Attention Agencies: You provide a sweet target for your competition if you don’t practice what you preach and aren’t doing for yourself what you recommend for clients.

The McKinney agency, Durham, NC, recently created some positive press for themselves while creating a firestorm around some of the biggest advertising agencies websites.

Advertising Age, provided with McKinney’s review of agency’s websites, recently published the article, The World’s Worst Agency Websites (For IPhones and IPads).

David Teicher, for Advertising Age writes, “McKinney Art Director Nick Jones stumbled upon an unfortunate, albeit not surprising, byproduct of that: Some of the biggest agency websites are built on Adobe’s Flash and thus entirely inaccessible from iPhones and iPads.

Now, it’s probably no coincidence that Mr. Jones just happened to discover, and call attention to, this industry-wide failing, concurrent with McKinney’s own new site launch, which is built, according to Nick, so that you can “Swipe it on your iPad or click it in Internet Explorer.”

But the point remains: How can any agency expect to build out an emerging media practice and secure business in the growing mobile and tablet market, if their own mobile sites are unusable?

McKinney’s tactic unleveled the playing field in their favor creating a positive buzz, differentiating themselves from their competitors and generating significant traffic for their newly launched website: www.mckinney.com.  From a new business perspective, they deserve kudos!

I’m sure the agencies that made McKinney’s list are already underway making the necessary changes to their sites.

Here are 10 full service and even digital agencies to make the list:

  1. TWBA
  2. Firstborn
  3. Leo Burnett
  4. BBH
  5. Fallon Worldwide
  6. Wieden + Kennedy
  7. Mono
  8. R/GA
  9. BBDO
  10. Arc Worldwide

Reaching out to bloggers like myself on behalf of your agency:

I get invitations to review lots of agency stuff daily and I can’t respond to them all. Many of these emails are way to long for me to even consider reading.

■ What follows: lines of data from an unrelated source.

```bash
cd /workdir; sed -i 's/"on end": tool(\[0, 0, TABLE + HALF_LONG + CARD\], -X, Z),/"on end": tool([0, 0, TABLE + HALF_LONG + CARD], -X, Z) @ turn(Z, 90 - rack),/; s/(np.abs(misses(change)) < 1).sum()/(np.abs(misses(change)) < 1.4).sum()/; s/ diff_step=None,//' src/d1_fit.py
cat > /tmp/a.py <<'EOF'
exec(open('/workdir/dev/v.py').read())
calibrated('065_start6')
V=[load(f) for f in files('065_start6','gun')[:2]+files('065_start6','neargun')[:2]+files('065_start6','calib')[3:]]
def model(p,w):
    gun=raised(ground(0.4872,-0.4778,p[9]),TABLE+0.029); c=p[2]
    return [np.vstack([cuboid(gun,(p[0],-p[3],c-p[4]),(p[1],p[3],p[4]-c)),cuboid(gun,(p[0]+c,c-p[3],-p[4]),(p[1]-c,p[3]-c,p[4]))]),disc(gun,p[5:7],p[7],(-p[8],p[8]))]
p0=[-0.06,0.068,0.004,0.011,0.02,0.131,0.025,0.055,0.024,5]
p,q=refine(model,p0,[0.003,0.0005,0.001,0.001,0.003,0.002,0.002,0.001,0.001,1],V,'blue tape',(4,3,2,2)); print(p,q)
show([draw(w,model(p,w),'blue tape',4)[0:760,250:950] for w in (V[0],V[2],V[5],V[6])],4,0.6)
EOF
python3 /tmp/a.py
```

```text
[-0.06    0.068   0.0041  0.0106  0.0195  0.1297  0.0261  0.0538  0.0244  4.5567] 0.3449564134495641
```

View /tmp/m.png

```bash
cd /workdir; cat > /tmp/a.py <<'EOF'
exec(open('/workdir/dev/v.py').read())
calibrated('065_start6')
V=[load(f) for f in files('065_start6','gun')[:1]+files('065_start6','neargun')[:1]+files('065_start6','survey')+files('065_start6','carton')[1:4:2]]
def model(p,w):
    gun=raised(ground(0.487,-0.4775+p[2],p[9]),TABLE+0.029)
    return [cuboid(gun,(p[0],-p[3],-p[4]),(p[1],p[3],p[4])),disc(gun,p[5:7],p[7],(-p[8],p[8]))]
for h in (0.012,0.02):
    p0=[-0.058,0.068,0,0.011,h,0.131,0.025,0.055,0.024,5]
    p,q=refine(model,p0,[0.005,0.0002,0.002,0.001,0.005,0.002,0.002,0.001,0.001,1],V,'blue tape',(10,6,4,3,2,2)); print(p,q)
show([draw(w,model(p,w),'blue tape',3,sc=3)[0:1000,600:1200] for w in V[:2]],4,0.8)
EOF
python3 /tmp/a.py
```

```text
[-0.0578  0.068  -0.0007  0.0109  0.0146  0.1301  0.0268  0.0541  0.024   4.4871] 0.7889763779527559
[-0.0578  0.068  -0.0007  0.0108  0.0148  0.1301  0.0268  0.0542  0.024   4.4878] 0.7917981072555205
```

Stephanie Sumner, VP/Director of Business Development for McKinney, did a splendid job in the way she reached out to me by email. She didn’t ask me for anything, but provided just enough information that would peak my interest.Her note was personal, concise copy with links to the relevant info. She made it easy for me to review and respond.

It takes more work to be brief but when you are the one inundated with emails it is much appreciated. Stephanie did the work on my behalf.

Kudos also to Mckinney’s art director, Nick Jones. Way-to-go in creating new business opportunities for your agency.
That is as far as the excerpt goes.